6. Kromatogram adalah output visual yang diperoleh dari hasil pemisahan.

7. Fase diam yang digunakan dalam KLT merupakan penjerap berukuran kecil dengan diameter
partikel antara 10-30 µm (Gandjar dan Rohman, 2007). Fasa gerak/eluent yang berperan penting
pada proses elusi bagi larutan umpan (feed) untuk melewati fasa diam (adsorbent).

8. Kerja dengan KLT dimulai dari penyiapan plat, eluen dan sampel, penotolan, elusi, dan deteksi
bercak/noda.

9. Cara mendeteksi bercak ada 2 yaitu menggunakan UV dan campuran zat kimia tertentu.

10. Terdapat beberapa instrument pada kromatografi lapis tipis diantaranya adalah detector,
monokromator, absorbansi, dan transmitansi.

11. Faktor-faktor yang mempengaruhi gerakan noda dalam kromatografi lapisan tipis yang juga
mempengaruhi harga Rf adalah :

a.

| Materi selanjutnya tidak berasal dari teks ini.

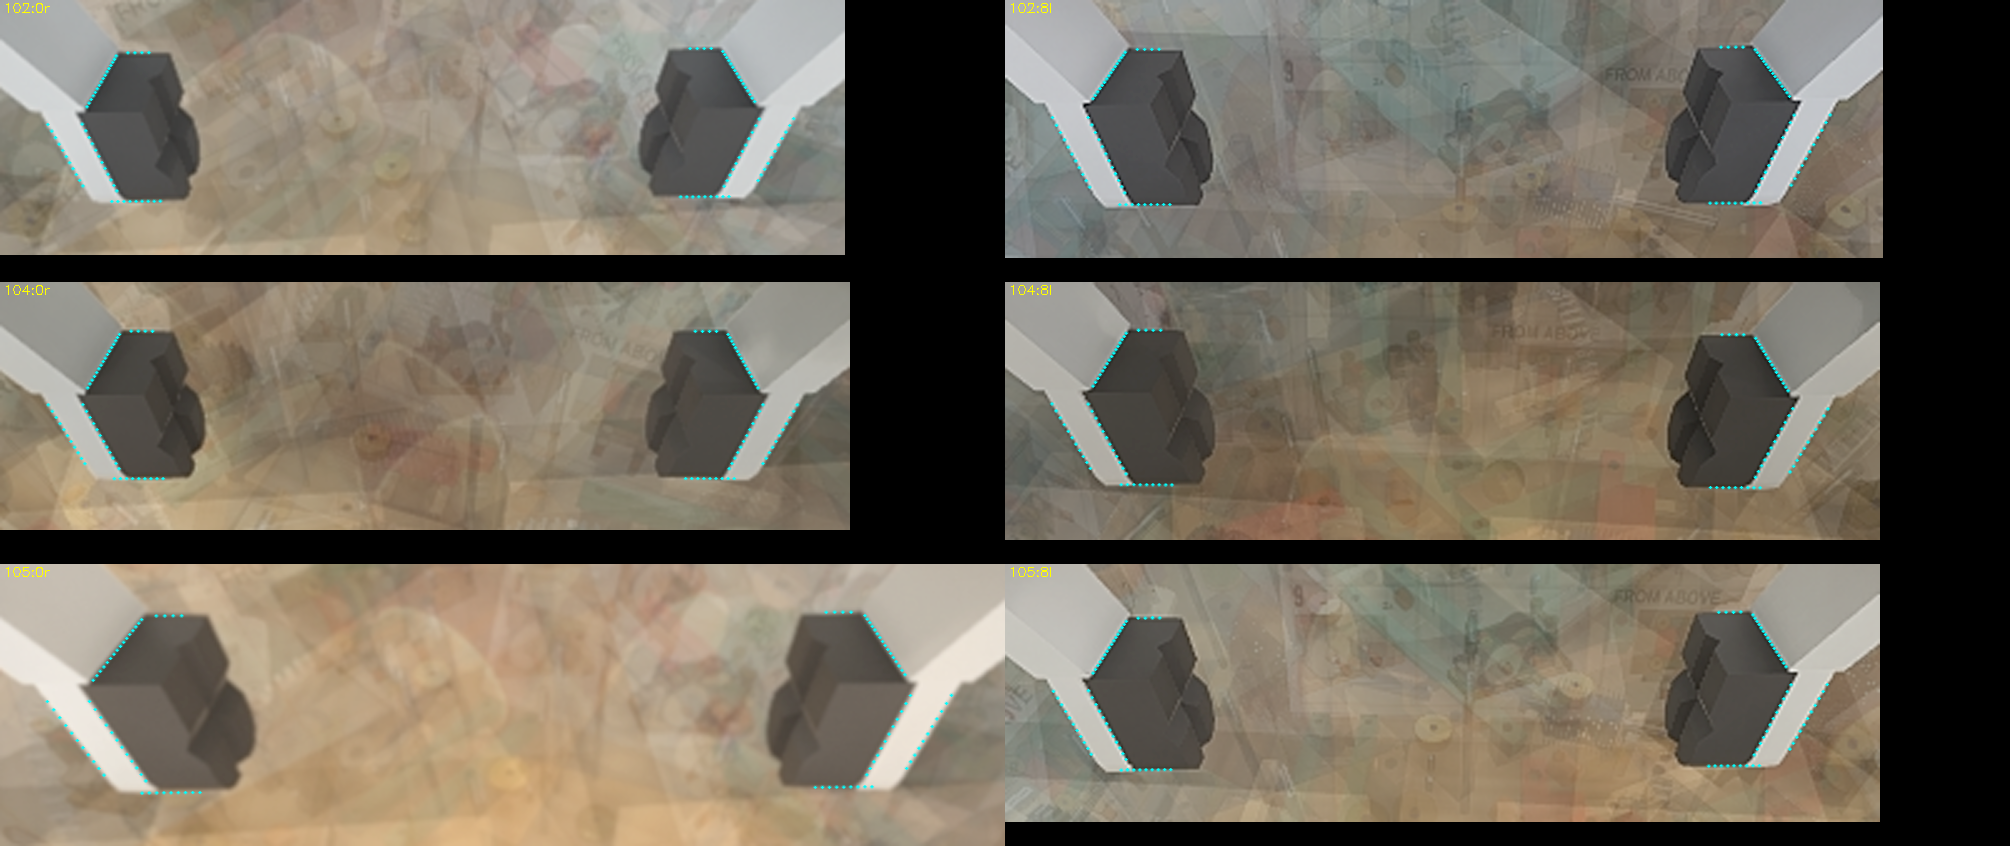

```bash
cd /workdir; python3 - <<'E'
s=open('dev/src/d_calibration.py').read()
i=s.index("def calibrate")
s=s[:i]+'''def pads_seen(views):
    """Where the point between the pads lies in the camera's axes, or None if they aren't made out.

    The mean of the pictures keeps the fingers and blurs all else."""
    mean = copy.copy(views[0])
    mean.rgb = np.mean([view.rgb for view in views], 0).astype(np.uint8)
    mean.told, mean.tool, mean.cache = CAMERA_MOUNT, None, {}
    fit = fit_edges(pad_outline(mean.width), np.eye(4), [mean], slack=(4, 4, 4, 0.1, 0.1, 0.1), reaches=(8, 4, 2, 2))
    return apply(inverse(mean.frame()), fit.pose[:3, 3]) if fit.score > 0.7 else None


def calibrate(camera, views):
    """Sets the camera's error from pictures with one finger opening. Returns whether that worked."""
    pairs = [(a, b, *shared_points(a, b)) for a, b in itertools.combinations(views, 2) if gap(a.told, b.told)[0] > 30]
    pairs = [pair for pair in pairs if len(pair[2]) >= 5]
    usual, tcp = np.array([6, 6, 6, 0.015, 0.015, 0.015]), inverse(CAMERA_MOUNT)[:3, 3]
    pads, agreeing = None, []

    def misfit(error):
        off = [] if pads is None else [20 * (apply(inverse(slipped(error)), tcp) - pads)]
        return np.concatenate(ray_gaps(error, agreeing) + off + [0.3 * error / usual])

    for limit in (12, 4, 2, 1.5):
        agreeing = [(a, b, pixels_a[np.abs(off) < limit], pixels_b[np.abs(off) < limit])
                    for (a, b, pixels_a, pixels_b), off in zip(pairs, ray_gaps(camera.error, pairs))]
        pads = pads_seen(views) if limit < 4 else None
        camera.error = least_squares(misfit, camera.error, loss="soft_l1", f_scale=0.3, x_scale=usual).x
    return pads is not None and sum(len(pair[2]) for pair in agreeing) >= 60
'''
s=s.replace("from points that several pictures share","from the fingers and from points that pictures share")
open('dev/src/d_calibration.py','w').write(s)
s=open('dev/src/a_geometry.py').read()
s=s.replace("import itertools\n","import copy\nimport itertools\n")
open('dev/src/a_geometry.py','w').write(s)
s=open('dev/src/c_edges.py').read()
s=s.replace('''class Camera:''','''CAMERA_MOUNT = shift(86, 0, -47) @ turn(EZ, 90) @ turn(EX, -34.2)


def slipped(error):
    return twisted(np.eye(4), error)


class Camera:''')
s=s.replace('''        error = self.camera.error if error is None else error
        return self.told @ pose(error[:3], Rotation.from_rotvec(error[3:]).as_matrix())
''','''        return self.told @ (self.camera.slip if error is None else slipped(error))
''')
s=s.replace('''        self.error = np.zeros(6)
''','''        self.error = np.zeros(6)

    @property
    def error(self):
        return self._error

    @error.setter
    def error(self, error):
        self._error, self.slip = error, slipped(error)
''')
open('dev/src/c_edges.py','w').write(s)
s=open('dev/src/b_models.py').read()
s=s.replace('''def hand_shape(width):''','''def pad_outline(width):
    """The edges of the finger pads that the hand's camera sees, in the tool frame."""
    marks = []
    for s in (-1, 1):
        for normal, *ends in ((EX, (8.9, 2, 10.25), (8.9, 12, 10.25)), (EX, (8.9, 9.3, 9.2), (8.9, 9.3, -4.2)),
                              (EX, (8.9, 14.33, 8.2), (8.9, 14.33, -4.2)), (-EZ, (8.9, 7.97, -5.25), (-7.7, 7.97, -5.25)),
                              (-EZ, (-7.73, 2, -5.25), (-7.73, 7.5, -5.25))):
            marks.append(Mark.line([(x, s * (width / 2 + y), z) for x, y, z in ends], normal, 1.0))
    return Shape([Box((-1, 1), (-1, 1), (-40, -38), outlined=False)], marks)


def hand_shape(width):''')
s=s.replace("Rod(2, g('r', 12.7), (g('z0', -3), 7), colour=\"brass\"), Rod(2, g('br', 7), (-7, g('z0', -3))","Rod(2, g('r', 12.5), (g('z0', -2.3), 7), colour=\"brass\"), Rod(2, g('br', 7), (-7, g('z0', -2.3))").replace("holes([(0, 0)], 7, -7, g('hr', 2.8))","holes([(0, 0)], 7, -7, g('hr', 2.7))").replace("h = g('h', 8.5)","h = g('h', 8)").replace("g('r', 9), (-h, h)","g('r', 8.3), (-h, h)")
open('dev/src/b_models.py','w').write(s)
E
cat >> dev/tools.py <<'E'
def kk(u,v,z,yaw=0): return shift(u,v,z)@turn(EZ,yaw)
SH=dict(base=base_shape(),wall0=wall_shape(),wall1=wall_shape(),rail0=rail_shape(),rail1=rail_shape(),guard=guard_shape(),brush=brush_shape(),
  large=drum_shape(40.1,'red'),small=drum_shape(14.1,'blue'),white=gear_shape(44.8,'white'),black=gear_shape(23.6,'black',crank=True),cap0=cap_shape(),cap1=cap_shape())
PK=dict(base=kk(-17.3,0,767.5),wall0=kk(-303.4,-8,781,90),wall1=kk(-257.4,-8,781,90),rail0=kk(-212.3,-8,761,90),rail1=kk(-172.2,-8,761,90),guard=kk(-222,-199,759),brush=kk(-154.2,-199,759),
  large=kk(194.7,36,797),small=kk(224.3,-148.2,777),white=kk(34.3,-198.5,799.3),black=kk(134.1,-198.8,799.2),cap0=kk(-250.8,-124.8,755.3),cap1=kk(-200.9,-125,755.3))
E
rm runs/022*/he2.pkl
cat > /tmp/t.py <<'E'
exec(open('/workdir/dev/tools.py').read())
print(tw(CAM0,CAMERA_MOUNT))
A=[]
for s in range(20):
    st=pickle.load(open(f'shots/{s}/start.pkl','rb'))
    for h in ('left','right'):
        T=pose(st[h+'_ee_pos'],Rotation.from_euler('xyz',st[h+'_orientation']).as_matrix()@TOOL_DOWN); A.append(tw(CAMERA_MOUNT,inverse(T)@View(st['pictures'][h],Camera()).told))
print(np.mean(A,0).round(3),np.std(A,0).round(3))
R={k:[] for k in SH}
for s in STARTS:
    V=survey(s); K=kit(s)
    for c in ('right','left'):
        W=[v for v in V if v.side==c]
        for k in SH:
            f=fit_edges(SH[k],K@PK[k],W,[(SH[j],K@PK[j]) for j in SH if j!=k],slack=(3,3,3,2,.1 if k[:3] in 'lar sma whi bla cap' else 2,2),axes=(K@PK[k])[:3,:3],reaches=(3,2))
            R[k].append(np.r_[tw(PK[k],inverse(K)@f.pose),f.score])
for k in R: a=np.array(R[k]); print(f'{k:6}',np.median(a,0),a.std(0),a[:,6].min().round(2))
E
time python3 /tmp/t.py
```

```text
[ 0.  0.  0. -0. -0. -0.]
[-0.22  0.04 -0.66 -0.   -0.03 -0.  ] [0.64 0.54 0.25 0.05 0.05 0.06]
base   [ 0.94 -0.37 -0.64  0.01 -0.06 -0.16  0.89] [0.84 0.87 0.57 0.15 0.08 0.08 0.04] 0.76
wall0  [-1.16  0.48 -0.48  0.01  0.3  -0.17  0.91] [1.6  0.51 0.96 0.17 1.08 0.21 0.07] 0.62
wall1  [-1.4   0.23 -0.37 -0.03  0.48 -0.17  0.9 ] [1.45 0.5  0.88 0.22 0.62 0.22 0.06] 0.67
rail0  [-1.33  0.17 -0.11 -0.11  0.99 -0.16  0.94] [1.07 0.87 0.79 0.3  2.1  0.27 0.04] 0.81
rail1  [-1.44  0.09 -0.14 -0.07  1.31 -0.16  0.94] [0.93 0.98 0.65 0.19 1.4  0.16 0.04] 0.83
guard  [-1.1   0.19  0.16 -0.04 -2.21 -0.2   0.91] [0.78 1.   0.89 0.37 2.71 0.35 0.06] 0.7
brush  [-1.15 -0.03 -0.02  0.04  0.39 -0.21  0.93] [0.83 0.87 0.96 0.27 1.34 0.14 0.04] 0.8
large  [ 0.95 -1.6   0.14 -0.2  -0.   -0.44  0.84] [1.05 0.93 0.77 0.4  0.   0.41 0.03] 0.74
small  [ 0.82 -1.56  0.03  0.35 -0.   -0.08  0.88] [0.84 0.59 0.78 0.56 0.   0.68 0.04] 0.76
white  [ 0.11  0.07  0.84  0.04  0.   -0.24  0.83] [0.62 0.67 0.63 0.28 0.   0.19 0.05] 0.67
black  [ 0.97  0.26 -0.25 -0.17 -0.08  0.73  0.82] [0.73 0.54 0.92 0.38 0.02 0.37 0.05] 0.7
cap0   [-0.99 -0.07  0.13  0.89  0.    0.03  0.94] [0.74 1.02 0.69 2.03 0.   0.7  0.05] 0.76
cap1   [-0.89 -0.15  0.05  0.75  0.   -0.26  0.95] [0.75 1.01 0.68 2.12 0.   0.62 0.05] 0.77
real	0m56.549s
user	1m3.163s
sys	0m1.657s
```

Struktur kimia dari senyawa yang sedang dipisahkan.

b. Sifat dari penyerap dan derajat aktifitasnya.

c. Tebal dan kerataan dari lapisan penyerap.

d. Pelarut (dan derajat kemurniannya) fase bergerak.

e. Derajat kejenuhan dan uap dalam bejana pengembangan yang digunakan.

f. Teknik percobaan.

g. Jumlah cuplikan yang digunakan.

h. Suhu

i. Kesetimbangan.

12. Aplikasi KLT pada bidang pangan adalah pada penelitian analisis kualitastif pewarna rhodamin B
dalam sampel saus tomat.

14 kesimpulan dari analisis penelitian kromatografi lapis tipis dari jurnal skrining fitokimia dan
analisis kromatografi lapis tipis ekstrak tanaman patikan kebo (euphorbia hirta l.) adalah Dari
hasil profil kromatografi yang telah didapatkan, diperoleh hasil senyawa metabolit sekunder yang
positif terkandung pada ekstrak herba Patikan Kebo yaitu senyawa golongan flavonoid, steroid, tanin
dan antrakuinon. Pemisahan yang paling baik yaitu menggunakan eluen n-Heksan : Etil asetat (3:7),
karena dapat memberikan hasil pemisahan terbaik dengan 14 spot noda yang terlihat pada UV 366
nm. Dari salah satu aspek parameter spesifik yang salah satunya telah dilakukan yaitu mengetahui
senyawa metabolit sekunder secara kualitatif, maka herba Patikan Kebo yang tumbuh di Bali
berpotensi dijadikan bahan obat tradisional, namun perlu dilakukan penelitian dari aspek parameter
yang lainnya.

3.2 Saran

1. Bagi Pemerintah

Dalam rangka meningkatkan ketahanan pangan Indonesia hendaklah pemerintah memperhatikan


kualitas pangan Indonesia serta agar terus mengembangkan teknologi yang menunjang pada
penelitian dalam bidang pangan.

2. Untuk Mahasiswa

Memberikan nuansa baru dalam menambah wawasan pengetahuan yang memungkinkan mahasiswa
berkesempatan untuk memperbaiki cara dan sikap dalam memahami materi kromatografi lapis tipis.